Plant-based launches across various categories are growing quickly. Meat, fish and egg alternatives lead the charge while dairy alternatives and alcoholic beverages also play a part.
Innovative technologies are helping create plant-based protein analogues that resemble meat in terms of texture and umami flavor, while new crop sources like mung bean, algae and mycoprotein are being harnessed for food applications.
Lab-Grown Meat
Plant-based meats such as those made by Impossible Foods and Beyond Meat successfully mimic the taste and texture of traditional meat products without using animal by-products, while producing significantly fewer greenhouse gases and water consumption, decreasing agricultural waste as well as aquatic nutrient pollution.
Lab-grown or cultivated meat differs in that it uses actual animal muscle tissue without coming from factory farms, instead using stem cell extraction from living tissue with local anesthesia to minimize momentary discomfort, followed by culture in large tanks known as bioreactors.
Scientists apply nutrients to cells, stimulating them to grow and multiply. Once formed into edible “scaffoldings” these cultivated “meat” pieces can then be transformed into beef steak, chicken nuggets or salmon burgers just like any other cut of meat – perfect for marinating, breading, baking or grilling! Several companies currently produce such “cultivated meat”, with potentially available in restaurants within several years as well as supermarkets offering various cultutal offerings shortly thereafter.
Alternative Dairy
No matter if you are lactose intolerant, have an allergy or sensitivity to dairy, want to limit saturated fat intake or are vegan; there are plenty of milk-like beverages made with plant proteins like soy, almonds, oats and peas available for you.
These products have become increasingly popular due to health, environmental, and ethical considerations. Adopting a plant-based diet can also help lower greenhouse gas emissions, save land space, and decrease pollution caused by fertilizer runoff.
Alternative milks reflect a growing global shift towards vegetarianism and flexitarianism, where many people opt for meat-free diets as part of an environmental commitment. Switching completely can save animal lives while decreasing your environmental footprint – plus, you can still get all your protein needs met through plants!

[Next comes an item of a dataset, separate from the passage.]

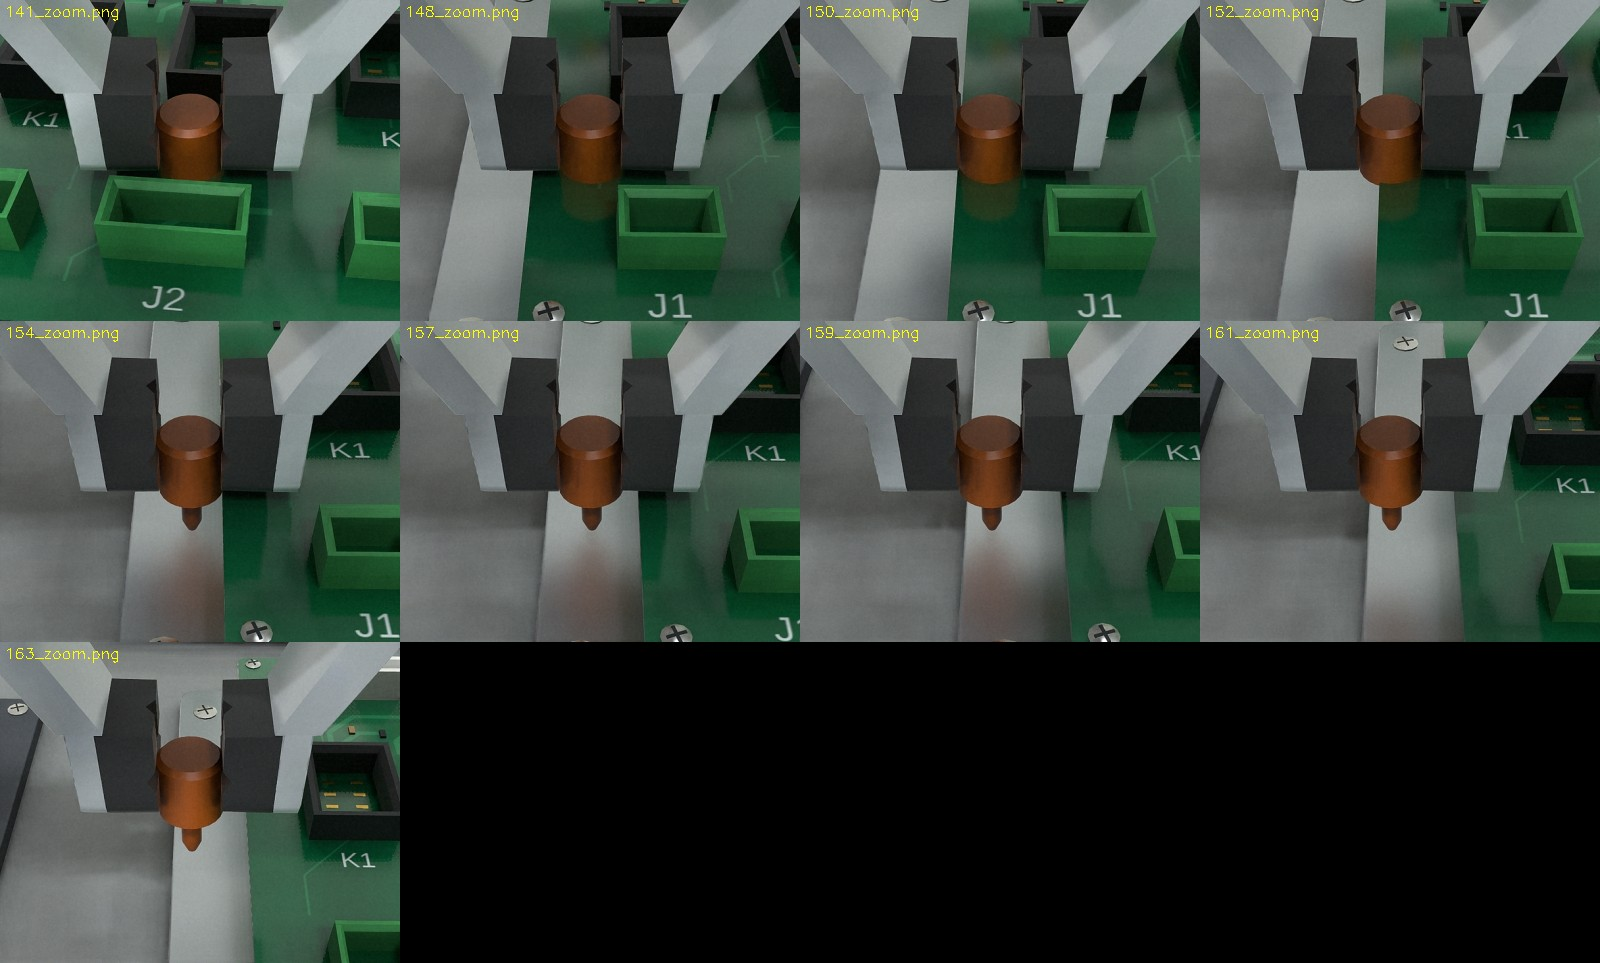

And you won’t miss the taste – various companies have innovated ways to produce alternatives so you can still enjoy familiar flavors and textures without missing meat altogether!
Innovative Plant-Based Ingredients
As plant-based options gain in popularity, innovation in ingredients has enabled new and exciting food products to hit the market – everything from vegan jerky and lentil and mung bean pretzels to burgers and chicken fillets!
Companies are using innovative techniques to replicate meat-like textures. These include fermentation of fungi and mycelium (such as Quorn’s use of this process) as well as using novel vegetable oils which mimic animal fats in their characteristics.
Alternative fats are helping to address some of the challenges associated with traditional vegetable oils, including their high melting points and lack of flavor (Griffith Foods 2020). Furthermore, these plant-based options help brands meet consumer expectations regarding visual appeal, cooking experience and eating experience – something particularly critical as more consumers opt for plant-based options due to environmental and health considerations and thus are more receptive to plant-based claims on packaging.
Exciting New Products Hit the Market in 2024
Innovative plant-based products have emerged at an astonishing rate as alternatives to meat, fish, and dairy alternatives. Instead of being limited by being labeled meat or dairy substitutes, these innovative offerings seek to stand on their own with health, taste, and variety as primary benefits.
Alternative solutions such as plant-based products may help mitigate climate change and disease transmission, as well as antibiotic resistance (AMR) from livestock agriculture by decreasing exposure to bacteria. Plus, as more consumers look for ways to lower their environmental impact, plant-based products could be an ideal way to do just that!
Plant-, fermentation-, and cell-based proteins are currently the primary alternative protein sources, accounting for most market share. Other protein options like insects, seaweed and single cells may become increasingly prominent over time as alternative protein sources that meet consumer concerns over cost, values/ethics/food safety may become available.